Нам объясняют, что Ширак так антиизраильски настроен потому, что боится своих, французских арабов. Бедный Жак бен Ширак! Я бы по-человечески пожалел его, если бы не, например, Дрейфус, который случился до всяких арабов. Точно так же цвело и пахло во Франции тогда. И задолго до того точно так же обходились с евреями на Западе и на Востоке, на Украине и в Персии.
Точно так же не любили их филистимляне и амалкитяне, когда Украины и Персии не было в помине. Но те евреи и не нуждались ни в чьей любви. Рассчитывали на Бога, на свои и ближнего своего силы, и воевали. Чтобы выжить. Нынешние, к счастью, тоже.
Большинство журналистских обзоров сопоставляет перспективы сторон на несколько ближайших сезонов. Как правило, они рисуют израильское будущее в мрачных тонах, арабское в светлых. В Египте уйдет Мубарак, в Ливане Хизболла победит на выборах. И окажется наш Израиль (триумфально, как сказку, непонятно, с хорошим или с плохим концом, заключают свои статьи политические обозреватели) в том же положениии, что полвека назад, один против всех.
Что-то есть исключительно безвкусное, а назвать настоящим именем, то и безнравственное в таком подходе. Не потому, что бедный Израиль катится в пропасть, а журналистам и политикам все равно. А потому, что катится или не катится, никто не знает, но в живых людей влетают пули и осколки снарядов, отчего они падают мертвыми или тяжело раненными, это определенно, а журналисты и политики делают ставки.
На самом деле неудовлетворенность болельщиков происходит оттого, что они обмануты в своих ожиданиях. Ждали разгромного счета, поэтому тот, который обеспечивает победу, им уже не победный. Ждали второй Шестидневной войны. Но та, уложившаяся в шесть суток 1967 года, уникальна – не я один, а весь мир тогда раскрыл рот, пораженный ее невероятным разворотом и итогом. Не все такие: эта – другая. И следующая, та, о которой пишет пресса и говорит ТВ, будет другая. Не стоит гадать, какая.

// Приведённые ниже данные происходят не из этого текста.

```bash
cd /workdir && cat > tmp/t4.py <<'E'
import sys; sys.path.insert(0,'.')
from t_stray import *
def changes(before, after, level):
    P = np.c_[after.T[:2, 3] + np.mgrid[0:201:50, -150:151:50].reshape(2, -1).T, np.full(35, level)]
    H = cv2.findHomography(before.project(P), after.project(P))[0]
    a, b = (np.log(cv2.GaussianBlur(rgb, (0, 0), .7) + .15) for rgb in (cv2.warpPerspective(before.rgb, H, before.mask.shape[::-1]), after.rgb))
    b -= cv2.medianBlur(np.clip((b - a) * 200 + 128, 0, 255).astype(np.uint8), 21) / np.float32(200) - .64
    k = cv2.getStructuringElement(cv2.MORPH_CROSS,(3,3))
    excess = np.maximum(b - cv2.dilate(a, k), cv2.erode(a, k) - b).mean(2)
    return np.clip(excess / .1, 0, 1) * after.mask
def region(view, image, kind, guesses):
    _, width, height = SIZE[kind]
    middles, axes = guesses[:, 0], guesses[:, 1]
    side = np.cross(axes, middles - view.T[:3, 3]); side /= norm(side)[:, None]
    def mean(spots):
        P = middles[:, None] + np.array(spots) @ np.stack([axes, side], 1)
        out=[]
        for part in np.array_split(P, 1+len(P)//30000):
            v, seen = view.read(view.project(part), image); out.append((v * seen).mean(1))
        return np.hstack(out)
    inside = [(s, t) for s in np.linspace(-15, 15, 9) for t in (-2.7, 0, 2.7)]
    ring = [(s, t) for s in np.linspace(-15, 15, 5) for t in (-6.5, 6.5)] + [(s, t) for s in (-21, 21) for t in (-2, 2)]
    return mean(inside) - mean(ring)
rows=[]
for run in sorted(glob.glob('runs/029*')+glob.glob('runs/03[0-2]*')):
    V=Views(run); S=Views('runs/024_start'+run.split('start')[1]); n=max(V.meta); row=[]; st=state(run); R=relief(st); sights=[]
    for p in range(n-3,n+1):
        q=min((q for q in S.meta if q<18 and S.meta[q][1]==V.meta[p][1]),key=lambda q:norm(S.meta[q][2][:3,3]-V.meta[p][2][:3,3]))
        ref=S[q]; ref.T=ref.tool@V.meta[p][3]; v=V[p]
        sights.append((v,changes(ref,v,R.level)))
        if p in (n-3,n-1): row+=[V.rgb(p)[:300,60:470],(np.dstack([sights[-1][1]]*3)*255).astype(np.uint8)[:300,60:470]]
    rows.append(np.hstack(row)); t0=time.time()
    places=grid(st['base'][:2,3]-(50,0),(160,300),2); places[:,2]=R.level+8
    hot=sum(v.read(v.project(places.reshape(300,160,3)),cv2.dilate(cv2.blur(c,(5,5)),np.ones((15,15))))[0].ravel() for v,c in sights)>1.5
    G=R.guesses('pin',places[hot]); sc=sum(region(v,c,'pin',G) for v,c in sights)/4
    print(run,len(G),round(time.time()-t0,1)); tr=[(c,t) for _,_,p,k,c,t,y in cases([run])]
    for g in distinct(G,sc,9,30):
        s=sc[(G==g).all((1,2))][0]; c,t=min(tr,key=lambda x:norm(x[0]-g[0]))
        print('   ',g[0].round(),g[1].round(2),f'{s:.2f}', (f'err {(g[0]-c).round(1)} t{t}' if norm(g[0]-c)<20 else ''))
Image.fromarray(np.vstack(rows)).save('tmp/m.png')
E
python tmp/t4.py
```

Молодые люди воспринимают время своей молодости как начало новой эпохи. Представление это в них так сильно, что, взрослея, они навязывают его остальному миру. Шестидесятники, по их убеждениям, отличаются от семидесятников, семидесятники от восьмидесятников. По мере отступления десятилетий в прошлое исторические периоды в сознании человечества укрупняются, история начинает оперировать четвертями столетия, половинами, наконец веками. И не оттого, что так удобнее охватывать время, и не ради обобщений или концепций, и не по причине размывания отступающих событий и людей. А потому, что, действительно, эпохи гораздо чаще не столь отличны одна от другой, сколь схожи.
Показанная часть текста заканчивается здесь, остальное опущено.